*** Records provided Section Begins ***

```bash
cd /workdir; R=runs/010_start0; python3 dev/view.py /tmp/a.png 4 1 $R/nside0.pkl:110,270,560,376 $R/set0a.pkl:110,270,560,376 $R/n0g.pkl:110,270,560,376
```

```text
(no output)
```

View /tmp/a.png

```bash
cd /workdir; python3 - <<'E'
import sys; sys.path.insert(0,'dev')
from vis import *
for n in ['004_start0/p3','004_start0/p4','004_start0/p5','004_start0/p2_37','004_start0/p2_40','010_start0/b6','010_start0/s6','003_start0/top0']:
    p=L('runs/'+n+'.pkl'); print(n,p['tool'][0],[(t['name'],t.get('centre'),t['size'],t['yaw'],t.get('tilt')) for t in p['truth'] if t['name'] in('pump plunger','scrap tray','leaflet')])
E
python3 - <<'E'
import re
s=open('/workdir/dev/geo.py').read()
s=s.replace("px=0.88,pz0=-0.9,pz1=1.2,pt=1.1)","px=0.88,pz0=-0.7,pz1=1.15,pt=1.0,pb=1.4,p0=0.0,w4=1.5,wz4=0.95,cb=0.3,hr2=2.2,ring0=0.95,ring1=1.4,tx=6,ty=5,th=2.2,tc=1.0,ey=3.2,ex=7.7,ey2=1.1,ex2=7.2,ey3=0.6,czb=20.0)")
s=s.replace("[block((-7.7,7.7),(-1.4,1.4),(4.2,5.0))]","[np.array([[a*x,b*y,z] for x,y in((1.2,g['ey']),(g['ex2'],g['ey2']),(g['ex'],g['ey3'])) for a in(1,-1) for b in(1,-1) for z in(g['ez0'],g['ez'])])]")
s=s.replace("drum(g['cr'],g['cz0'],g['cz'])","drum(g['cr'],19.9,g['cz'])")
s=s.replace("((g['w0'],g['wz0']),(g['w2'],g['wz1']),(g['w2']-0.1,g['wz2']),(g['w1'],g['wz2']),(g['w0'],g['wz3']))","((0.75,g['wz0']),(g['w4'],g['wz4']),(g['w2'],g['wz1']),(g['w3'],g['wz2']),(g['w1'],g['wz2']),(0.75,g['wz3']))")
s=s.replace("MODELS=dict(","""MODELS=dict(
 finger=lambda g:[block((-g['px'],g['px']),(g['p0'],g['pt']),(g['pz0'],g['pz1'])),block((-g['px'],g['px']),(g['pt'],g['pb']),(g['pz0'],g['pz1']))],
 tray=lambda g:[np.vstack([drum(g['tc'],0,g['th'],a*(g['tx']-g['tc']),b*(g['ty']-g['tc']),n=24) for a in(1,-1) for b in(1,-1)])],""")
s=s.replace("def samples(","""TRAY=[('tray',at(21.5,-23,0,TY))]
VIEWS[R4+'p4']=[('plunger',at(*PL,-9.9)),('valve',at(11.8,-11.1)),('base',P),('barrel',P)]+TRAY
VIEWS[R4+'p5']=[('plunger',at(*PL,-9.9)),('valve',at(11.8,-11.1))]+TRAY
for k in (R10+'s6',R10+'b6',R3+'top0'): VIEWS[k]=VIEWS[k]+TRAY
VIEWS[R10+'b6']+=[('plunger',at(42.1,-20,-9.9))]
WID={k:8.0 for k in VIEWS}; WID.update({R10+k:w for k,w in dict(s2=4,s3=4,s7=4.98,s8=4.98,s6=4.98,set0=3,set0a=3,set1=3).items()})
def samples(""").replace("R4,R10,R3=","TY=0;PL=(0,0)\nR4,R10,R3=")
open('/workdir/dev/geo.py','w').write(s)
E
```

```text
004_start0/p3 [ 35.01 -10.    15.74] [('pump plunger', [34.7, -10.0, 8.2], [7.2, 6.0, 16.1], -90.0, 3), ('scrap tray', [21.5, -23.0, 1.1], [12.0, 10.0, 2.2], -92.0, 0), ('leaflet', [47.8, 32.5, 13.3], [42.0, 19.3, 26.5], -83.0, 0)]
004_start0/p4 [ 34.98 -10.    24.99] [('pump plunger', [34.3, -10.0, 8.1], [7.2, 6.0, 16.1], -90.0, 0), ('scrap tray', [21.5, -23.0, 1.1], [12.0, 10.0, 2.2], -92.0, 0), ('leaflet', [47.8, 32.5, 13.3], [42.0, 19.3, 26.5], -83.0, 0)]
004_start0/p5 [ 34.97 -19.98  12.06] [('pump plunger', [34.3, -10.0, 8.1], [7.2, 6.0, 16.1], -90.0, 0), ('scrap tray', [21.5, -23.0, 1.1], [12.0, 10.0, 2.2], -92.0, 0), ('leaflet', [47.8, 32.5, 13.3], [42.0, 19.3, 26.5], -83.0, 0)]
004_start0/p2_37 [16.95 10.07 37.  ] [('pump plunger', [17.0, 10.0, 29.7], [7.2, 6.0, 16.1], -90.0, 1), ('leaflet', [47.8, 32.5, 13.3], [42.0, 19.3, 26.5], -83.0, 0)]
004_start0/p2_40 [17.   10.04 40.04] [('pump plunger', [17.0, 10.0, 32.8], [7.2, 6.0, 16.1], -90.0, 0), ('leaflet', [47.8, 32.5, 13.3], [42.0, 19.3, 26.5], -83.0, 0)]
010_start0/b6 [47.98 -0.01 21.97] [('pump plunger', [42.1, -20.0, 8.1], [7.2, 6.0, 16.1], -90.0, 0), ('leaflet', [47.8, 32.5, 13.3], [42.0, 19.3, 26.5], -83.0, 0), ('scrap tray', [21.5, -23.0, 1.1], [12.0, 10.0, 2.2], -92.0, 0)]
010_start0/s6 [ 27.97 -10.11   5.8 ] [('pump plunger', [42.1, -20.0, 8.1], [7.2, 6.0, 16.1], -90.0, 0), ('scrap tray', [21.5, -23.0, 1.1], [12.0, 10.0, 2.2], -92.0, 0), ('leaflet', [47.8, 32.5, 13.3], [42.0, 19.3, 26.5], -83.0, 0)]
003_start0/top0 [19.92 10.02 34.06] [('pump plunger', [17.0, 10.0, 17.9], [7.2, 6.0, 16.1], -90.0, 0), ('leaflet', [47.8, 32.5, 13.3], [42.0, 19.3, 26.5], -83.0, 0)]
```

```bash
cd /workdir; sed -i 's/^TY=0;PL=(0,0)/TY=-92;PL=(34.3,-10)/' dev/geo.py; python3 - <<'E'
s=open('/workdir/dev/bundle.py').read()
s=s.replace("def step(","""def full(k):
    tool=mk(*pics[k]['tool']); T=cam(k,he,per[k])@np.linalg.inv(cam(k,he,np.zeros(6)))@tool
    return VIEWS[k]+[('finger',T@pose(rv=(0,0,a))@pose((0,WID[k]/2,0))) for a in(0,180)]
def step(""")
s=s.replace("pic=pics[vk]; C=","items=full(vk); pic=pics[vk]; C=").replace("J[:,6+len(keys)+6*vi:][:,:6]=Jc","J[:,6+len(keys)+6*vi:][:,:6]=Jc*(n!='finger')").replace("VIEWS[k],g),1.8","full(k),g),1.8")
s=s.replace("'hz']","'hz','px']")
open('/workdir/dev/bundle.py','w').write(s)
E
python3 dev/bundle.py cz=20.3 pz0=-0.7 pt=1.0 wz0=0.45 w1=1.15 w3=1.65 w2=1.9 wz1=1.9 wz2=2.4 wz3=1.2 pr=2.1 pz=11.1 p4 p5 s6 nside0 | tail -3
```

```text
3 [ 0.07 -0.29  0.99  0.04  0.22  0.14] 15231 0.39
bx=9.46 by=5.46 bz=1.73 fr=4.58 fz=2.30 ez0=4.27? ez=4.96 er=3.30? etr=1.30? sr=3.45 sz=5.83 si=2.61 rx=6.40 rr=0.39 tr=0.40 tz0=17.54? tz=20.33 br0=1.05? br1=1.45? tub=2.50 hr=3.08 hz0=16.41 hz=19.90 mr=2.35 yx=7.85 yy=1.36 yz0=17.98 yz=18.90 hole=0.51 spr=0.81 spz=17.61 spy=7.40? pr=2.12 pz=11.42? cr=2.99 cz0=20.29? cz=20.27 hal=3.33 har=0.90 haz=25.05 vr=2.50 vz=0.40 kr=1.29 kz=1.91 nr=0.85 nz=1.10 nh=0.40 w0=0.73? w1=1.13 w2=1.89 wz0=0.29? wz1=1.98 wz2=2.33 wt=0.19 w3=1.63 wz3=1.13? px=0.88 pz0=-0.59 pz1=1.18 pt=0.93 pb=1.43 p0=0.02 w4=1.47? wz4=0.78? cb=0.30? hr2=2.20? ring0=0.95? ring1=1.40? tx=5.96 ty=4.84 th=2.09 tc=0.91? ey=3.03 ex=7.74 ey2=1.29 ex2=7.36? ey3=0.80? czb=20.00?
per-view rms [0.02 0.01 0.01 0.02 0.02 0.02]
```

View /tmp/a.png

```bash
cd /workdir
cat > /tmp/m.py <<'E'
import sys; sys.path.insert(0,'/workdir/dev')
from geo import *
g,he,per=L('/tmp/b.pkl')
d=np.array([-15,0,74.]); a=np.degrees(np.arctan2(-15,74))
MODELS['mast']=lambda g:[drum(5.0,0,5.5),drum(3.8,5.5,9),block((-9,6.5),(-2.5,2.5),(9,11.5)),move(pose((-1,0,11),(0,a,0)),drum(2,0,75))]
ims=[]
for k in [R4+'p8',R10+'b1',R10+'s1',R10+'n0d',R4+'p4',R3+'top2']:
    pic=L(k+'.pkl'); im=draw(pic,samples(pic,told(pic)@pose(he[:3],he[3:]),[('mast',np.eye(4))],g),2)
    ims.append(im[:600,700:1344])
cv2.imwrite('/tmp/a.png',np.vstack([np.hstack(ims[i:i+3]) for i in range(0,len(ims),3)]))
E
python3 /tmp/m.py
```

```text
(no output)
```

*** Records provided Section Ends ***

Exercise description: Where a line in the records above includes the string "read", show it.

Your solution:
s=open('/workdir/dev/geo.py').read()
s=open('/workdir/dev/bundle.py').read()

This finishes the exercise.